Le Code des droits de la personne de l’Ontario (Code) est une loi provinciale qui établit les droits et obligations relatifs à la protection contre la discrimination. En 2012, trois partis représentés à l’Assemblée législative de l’Ontario ont parrainé ensemble la Loi Toby, un projet de loi visant à inclure l’« identité sexuelle » et l’« expression de l’identité sexuelle » au nombre des motifs de discrimination interdits aux termes du Code[9]. L’inclusion de ces motifs indique clairement que les personnes trans et autres personnes non conformistes sur le plan du sexe ont droit d’être protégées contre la discrimination et le harcèlement fondés sur l’identité sexuelle ou son expression au même titre que s’il s’agissait de discrimination et de harcèlement fondés sur la race, l’âge, le handicap ou tout autre motif de discrimination interdit[10].
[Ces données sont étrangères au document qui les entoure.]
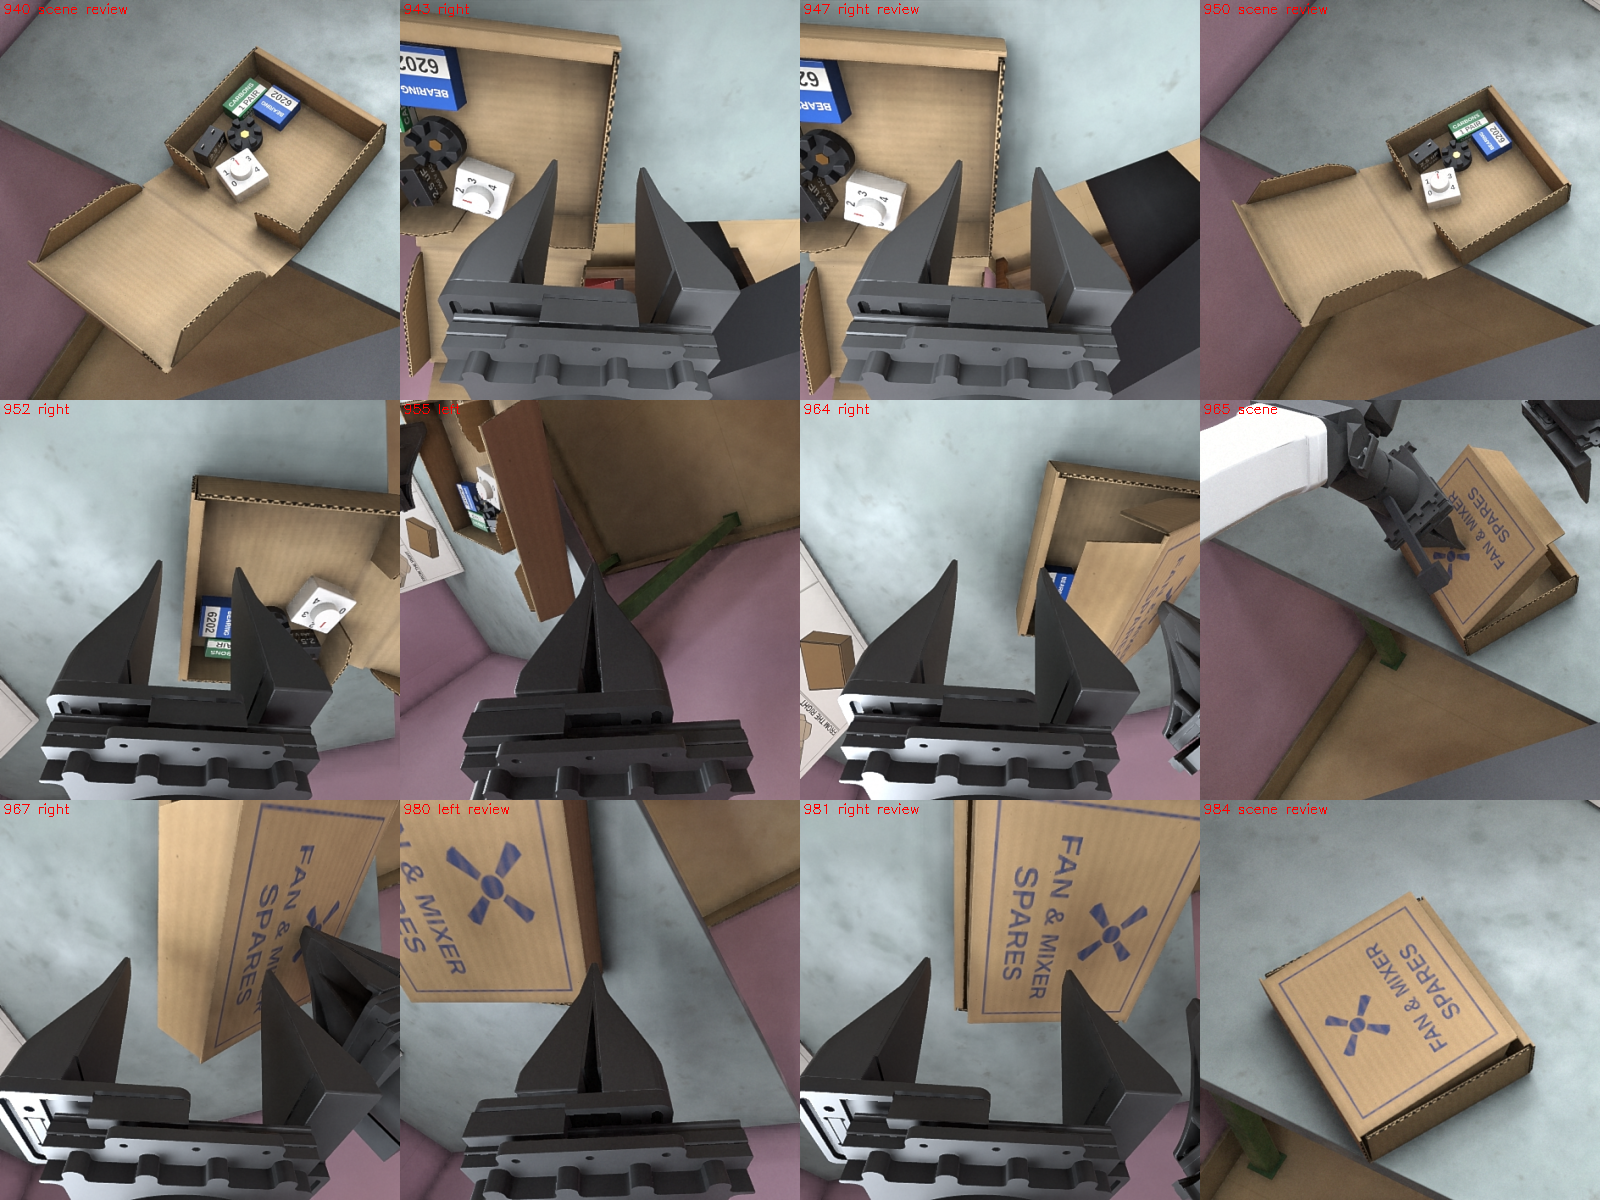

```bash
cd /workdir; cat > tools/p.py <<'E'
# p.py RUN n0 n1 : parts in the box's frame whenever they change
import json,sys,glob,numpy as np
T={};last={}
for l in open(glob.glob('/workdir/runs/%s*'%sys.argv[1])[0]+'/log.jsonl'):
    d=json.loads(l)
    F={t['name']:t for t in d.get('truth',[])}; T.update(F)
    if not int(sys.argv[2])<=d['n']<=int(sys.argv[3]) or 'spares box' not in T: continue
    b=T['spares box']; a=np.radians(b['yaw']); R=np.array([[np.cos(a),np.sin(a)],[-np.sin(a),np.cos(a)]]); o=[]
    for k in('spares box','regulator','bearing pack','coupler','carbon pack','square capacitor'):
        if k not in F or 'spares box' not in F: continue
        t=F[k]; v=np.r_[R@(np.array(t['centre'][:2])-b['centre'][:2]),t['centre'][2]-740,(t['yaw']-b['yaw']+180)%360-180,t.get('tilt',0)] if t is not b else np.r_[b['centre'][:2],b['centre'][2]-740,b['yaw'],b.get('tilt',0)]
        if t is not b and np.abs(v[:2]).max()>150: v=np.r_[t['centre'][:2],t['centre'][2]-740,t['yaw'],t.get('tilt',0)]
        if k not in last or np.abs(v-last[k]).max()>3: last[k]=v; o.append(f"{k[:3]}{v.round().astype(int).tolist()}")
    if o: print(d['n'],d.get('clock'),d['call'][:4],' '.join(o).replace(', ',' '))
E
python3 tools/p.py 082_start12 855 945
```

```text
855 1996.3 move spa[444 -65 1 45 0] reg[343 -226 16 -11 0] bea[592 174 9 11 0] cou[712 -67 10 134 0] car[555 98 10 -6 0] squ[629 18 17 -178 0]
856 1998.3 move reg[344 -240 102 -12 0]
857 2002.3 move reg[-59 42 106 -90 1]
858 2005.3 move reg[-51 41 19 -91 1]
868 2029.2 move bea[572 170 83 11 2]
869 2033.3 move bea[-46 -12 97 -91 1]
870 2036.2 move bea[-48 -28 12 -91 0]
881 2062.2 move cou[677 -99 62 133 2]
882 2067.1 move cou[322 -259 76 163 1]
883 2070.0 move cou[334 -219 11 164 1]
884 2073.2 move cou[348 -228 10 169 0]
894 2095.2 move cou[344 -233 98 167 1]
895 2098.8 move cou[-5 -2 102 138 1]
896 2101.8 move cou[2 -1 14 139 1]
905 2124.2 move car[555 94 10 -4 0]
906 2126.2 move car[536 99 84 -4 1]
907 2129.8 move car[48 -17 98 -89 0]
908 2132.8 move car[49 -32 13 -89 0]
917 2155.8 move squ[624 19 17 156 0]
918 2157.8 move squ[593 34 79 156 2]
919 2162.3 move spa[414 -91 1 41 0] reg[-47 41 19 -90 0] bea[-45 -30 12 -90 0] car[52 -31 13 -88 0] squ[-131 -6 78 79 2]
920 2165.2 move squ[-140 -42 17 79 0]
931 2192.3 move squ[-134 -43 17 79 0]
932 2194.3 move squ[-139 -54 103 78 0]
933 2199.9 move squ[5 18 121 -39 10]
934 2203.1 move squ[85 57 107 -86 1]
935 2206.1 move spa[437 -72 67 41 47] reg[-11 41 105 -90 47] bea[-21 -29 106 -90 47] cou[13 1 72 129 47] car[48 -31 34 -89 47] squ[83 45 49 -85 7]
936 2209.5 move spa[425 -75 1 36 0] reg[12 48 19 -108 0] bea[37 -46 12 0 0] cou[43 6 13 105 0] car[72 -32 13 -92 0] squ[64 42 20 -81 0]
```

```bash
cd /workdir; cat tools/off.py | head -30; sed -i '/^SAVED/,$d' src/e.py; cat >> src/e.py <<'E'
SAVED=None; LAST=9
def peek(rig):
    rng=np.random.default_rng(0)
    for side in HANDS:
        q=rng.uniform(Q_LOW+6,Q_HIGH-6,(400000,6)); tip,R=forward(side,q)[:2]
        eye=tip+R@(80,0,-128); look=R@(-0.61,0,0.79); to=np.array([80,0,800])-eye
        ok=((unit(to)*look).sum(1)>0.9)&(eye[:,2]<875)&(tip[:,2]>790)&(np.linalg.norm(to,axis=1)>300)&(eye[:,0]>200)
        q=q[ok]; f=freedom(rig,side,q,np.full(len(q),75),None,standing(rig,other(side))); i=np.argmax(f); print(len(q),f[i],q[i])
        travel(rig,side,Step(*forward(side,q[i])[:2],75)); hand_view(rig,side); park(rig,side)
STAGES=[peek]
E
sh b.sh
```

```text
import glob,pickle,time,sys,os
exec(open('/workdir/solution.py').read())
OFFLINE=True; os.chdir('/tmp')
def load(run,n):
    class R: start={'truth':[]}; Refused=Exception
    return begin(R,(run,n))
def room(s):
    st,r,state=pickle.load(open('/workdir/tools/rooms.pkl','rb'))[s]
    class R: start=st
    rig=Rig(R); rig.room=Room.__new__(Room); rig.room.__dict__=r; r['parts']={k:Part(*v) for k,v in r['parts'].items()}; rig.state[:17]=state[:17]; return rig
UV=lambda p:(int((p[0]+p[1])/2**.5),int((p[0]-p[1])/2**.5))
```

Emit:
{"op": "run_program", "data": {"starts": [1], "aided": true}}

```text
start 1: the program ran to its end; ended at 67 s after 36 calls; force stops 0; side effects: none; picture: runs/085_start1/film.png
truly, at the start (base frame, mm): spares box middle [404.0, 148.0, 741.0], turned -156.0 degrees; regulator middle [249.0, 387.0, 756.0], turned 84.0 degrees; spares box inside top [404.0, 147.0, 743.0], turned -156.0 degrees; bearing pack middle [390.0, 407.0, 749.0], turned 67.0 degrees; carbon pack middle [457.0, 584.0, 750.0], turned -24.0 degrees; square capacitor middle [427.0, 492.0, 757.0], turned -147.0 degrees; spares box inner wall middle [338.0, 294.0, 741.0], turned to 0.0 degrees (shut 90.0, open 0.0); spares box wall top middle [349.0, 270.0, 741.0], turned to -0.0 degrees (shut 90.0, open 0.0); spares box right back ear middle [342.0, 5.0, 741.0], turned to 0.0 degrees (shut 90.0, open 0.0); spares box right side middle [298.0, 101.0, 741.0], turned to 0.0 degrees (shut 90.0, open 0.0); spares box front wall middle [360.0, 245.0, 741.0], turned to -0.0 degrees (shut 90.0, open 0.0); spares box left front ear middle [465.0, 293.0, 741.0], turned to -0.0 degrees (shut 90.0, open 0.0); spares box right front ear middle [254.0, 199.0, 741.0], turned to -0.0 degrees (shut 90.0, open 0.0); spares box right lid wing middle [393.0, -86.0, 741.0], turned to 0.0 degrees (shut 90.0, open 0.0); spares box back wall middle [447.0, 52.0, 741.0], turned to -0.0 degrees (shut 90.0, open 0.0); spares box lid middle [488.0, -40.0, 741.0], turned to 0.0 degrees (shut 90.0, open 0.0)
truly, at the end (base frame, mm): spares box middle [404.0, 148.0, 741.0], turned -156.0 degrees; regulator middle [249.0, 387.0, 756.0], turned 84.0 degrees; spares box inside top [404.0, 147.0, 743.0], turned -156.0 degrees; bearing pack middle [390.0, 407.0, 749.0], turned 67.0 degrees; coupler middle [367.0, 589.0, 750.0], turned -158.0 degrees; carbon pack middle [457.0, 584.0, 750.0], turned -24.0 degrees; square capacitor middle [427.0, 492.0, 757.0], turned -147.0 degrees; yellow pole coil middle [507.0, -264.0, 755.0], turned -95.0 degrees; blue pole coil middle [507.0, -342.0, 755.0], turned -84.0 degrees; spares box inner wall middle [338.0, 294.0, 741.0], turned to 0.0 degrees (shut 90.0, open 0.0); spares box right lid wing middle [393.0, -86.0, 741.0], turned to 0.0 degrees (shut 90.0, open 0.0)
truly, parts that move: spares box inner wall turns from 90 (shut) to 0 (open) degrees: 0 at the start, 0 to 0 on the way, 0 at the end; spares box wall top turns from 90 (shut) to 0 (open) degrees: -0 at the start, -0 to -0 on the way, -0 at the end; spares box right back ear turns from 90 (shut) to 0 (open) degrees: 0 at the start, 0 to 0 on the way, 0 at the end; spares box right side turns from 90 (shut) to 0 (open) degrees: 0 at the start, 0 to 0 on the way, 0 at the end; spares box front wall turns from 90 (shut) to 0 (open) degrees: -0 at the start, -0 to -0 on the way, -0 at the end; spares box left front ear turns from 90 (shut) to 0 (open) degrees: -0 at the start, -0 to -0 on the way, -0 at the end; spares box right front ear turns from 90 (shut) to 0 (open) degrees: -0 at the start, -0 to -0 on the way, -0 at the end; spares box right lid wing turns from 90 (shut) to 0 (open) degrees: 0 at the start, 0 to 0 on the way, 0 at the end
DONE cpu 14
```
[1] Voir aussi la rubrique 13.2 : Transition et l’Annexe B : Glossaire de la présente politique.
[2] XY v. Ontario (Government and Consumer Services), 2012 HRTO 726, au par. 15 (CanLII). Dans cet arrêt, le TDPO a reconnu que les personnes transgenres constituent un « groupe historiquement défavorisé ». Brodeur v. Ontario (Health and Long-Term Care), 2013 HRTO 1229, au par. 41 (CanLII). Dans cet arrêt, le TDPO a indiqué que « les désavantages et préjudices à l’endroit des personnes transgenres en Ontario demeurent répandus et troublants ».
[3] L’initiative Trans PULSE est un projet de recherche communautaire créée en vue de résoudre les problèmes d’accès aux services de santé et services sociaux cernés au sein des communautés trans de l’Ontario. Le financement du projet provient du Wellesley Institute, du Réseau ontarien de traitement du VIH et des Instituts de recherche en santé du Canada (IRSC). Pour en savoir davantage, consulter : http://transpulseproject.ca/about-us/
[4] Jake Pyne et coll. Improving the Health of Trans Communities: Findings from the Trans PULSE Project (présentation effectuée lors du Trans Health Advocacy Summit, le 24 août 2012), en ligne à l’adresse : Trans PULSE http://transpulseproject.ca/research/improving-the-health-of-trans-communities-findings-from-the-trans-pulse-project/.
[5] G. Bauer et coll. « Who are Trans People in Ontario? », Trans PULSE e-Bulletin, vol. 1, no 1, 20 juillet 2010, en ligne à l’adresse : Trans PULSE www.transpulseproject.ca.
[6] G. Bauer et coll. « We’ve Got Work to Do: Workplace Discrimination and Employment Challenges for Trans People in Ontario », Trans PULSE e-Bulletin, vol. 2, no 1, 30 mai 2011, en ligne à l’adresse : Trans PULSE www.transpulseproject.ca.
[7] A. Scheim, G. Bauer et J. Pyne. « Avoidance of Public Spaces by Trans Ontarians: The Impact of Transphobia on Daily Life », Trans PULSE e-Bulletin, vol. 4, no 1, 16 janvier 2014, en ligne à l’adresse : Trans PULSE www.transpulseproject.ca.
[8] Pyne et coll. Supra, note 4.
[9] Voir le projet de loi 33, Loi modifiant le Code des droits de la personne en ce qui concerne l’identité sexuelle ou l’expression de l’identité sexuelle, 1re session, 40e législature de l’Ont. (sanctionnée le 19 juin 2012), L.O. 2012, chap. 7, en ligne à l’adresse : Assemblée législative de l’Ontario http://www.ontla.on.ca/web/bills/bills_detail.do?locale=fr&BillID=2574&….
[10] Le Code des droits de la personne de l’Ontario compte 17 motifs de discrimination interdits : la race, la couleur, l’ascendance, la croyance, le lieu d’origine, l’origine ethnique, la citoyenneté, le sexe (y compris la grossesse), l’orientation sexuelle, l’identité sexuelle, l’expression de l’identité sexuelle, l’âge, l’état matrimonial, l’état familial, le handicap, l’état d’assisté social (logement ) ou le casier judiciaire (emploi).